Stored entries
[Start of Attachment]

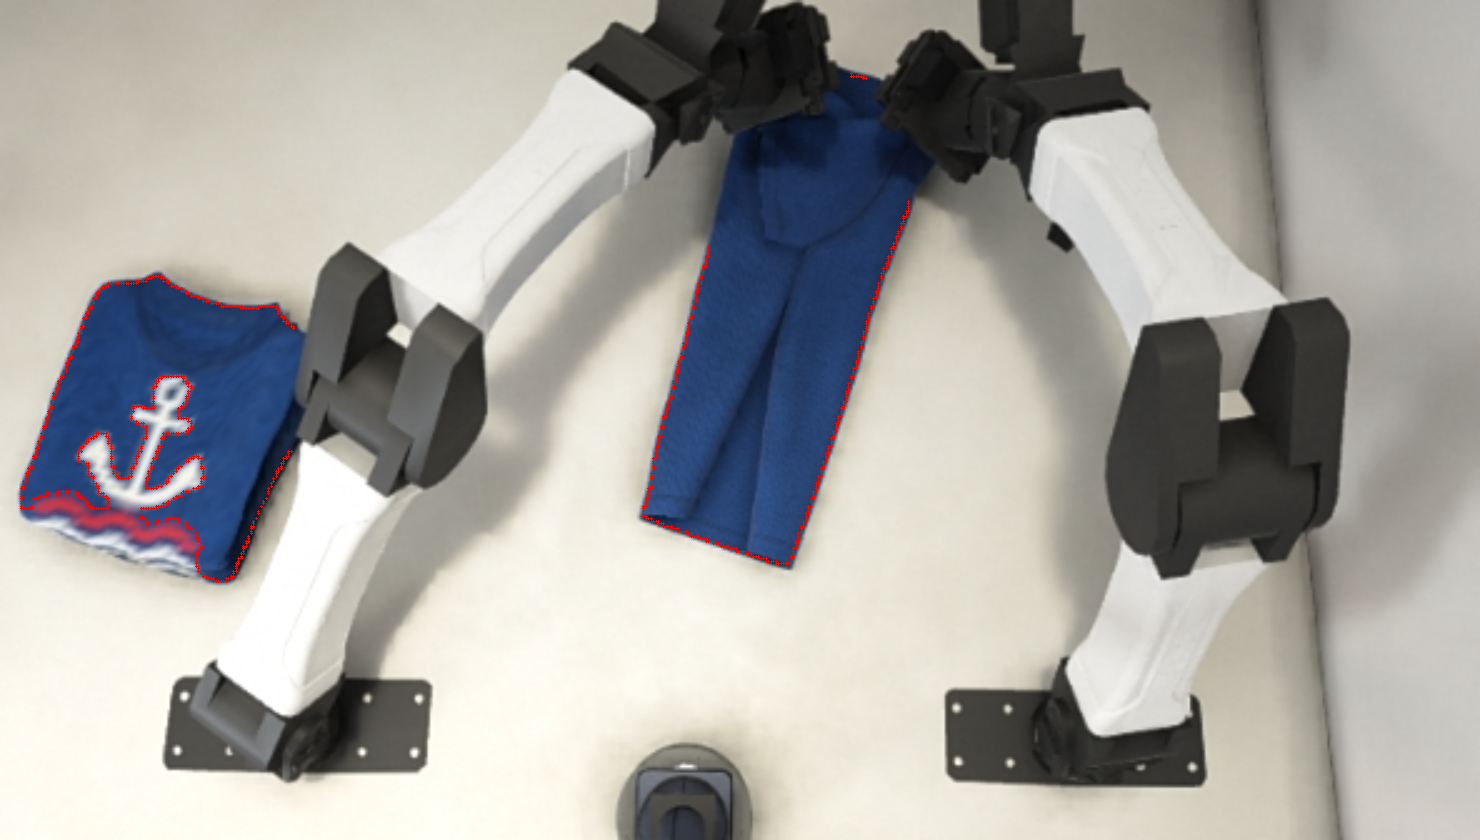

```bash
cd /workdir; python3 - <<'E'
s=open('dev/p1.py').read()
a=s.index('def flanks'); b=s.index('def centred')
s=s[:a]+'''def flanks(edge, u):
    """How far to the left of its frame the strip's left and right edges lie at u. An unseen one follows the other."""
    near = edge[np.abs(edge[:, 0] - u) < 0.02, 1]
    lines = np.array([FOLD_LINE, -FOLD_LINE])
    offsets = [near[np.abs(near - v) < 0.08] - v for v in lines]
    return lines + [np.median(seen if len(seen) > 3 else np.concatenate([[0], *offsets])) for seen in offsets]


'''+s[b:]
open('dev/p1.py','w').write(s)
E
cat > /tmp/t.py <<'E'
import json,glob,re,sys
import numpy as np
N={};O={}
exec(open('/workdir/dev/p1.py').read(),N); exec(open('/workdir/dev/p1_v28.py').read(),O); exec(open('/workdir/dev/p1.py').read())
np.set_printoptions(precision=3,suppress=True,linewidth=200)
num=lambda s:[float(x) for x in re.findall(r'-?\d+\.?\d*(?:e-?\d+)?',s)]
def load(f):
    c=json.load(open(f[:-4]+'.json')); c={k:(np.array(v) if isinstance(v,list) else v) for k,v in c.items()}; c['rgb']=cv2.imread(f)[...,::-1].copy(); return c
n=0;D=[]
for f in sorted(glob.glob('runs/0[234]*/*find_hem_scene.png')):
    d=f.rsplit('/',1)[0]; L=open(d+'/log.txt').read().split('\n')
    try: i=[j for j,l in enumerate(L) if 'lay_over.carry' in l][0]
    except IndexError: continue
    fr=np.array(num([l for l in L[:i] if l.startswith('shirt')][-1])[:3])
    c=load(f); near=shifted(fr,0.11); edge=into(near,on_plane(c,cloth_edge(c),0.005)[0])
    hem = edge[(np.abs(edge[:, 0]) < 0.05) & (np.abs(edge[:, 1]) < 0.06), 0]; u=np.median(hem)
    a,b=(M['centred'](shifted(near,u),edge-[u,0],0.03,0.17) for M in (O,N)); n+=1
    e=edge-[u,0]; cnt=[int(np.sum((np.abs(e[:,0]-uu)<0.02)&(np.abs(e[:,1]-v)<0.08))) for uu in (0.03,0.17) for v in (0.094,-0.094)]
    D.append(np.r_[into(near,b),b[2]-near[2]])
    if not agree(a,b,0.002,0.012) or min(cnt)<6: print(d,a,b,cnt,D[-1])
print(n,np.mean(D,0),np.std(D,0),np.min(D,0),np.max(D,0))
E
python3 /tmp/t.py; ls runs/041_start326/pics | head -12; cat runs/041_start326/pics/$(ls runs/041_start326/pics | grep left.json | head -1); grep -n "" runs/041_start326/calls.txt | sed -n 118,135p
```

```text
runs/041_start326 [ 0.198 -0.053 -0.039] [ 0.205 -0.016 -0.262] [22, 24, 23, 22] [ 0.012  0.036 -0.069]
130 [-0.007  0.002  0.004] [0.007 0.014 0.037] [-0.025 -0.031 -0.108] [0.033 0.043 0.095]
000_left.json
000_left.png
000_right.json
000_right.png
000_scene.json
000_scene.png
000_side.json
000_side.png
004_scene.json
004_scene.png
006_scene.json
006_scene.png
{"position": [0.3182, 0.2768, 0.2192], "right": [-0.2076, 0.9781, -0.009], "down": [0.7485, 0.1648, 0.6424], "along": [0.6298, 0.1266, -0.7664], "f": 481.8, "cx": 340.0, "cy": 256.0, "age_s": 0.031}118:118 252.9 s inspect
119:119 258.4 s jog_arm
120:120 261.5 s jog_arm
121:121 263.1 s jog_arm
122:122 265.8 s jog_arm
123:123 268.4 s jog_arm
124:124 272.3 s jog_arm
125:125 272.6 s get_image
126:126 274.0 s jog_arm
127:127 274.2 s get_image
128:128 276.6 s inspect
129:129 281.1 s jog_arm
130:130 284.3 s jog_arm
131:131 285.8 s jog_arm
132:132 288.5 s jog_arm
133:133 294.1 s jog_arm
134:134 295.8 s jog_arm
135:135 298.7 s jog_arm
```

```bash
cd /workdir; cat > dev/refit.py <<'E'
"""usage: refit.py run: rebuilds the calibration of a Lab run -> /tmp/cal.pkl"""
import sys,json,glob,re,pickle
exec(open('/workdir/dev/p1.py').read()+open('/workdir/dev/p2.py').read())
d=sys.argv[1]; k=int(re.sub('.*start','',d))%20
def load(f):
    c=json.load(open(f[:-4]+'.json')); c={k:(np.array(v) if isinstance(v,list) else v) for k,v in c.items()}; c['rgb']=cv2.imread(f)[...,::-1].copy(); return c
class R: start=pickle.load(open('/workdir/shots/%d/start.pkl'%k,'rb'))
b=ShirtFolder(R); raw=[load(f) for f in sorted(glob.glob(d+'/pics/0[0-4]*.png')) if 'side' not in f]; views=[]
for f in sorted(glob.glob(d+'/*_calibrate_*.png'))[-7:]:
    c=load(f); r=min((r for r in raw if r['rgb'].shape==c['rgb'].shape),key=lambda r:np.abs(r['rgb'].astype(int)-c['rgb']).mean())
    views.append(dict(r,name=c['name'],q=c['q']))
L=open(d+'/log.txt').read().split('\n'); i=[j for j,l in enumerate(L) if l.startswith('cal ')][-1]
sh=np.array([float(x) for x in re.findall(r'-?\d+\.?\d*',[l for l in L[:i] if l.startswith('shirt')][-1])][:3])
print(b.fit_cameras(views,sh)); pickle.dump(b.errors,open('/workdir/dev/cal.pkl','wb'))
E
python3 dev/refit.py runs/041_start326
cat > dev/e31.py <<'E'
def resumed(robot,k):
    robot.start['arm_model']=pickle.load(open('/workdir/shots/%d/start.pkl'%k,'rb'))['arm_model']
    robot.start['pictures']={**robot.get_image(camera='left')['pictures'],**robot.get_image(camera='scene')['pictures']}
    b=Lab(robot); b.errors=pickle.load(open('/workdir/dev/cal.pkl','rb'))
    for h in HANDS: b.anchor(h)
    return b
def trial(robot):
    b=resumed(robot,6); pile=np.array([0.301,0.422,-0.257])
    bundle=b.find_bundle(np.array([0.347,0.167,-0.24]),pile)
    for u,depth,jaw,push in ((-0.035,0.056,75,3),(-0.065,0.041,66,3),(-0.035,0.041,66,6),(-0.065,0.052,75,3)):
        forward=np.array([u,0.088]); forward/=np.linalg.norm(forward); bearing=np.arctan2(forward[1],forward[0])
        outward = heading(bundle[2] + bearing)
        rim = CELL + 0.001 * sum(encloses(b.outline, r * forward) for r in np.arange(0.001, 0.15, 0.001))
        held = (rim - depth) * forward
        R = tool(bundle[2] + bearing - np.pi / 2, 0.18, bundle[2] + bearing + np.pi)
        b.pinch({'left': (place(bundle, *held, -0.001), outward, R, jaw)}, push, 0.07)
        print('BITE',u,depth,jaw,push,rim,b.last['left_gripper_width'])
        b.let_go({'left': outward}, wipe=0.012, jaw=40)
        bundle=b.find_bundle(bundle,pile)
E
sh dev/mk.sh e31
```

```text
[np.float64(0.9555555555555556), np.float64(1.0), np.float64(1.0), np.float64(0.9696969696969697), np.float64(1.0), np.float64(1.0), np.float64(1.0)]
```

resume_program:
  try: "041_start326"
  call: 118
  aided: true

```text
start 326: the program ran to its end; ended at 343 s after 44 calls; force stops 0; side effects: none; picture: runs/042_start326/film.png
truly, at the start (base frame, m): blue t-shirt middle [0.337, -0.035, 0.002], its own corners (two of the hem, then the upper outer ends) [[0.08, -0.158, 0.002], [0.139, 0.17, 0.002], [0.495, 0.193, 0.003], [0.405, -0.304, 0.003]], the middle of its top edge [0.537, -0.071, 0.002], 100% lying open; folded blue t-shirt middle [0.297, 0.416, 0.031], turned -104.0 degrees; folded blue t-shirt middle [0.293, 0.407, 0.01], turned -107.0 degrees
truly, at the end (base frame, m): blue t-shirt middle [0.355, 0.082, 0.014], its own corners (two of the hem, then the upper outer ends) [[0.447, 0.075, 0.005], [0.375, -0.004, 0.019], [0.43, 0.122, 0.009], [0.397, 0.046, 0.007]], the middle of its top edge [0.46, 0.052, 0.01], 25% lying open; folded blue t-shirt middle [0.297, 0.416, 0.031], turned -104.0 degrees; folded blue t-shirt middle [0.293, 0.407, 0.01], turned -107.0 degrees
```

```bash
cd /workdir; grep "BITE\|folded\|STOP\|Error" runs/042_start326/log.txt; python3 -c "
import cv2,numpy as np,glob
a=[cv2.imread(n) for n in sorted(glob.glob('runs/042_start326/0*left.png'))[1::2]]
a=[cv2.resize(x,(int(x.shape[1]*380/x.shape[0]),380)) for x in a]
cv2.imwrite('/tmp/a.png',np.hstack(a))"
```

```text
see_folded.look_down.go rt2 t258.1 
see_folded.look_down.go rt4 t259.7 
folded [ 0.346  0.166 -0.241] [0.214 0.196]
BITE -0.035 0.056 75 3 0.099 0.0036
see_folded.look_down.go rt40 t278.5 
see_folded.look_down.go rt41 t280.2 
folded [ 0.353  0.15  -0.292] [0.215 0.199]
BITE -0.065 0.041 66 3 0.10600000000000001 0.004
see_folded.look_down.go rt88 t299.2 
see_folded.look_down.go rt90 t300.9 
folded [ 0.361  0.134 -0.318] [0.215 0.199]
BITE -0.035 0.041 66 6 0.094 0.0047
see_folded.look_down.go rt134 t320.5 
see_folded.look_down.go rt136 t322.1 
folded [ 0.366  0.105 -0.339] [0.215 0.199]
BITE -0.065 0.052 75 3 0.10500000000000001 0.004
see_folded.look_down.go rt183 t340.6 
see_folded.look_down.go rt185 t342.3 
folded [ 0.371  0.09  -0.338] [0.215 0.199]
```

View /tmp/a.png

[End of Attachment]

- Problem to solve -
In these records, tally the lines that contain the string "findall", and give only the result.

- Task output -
2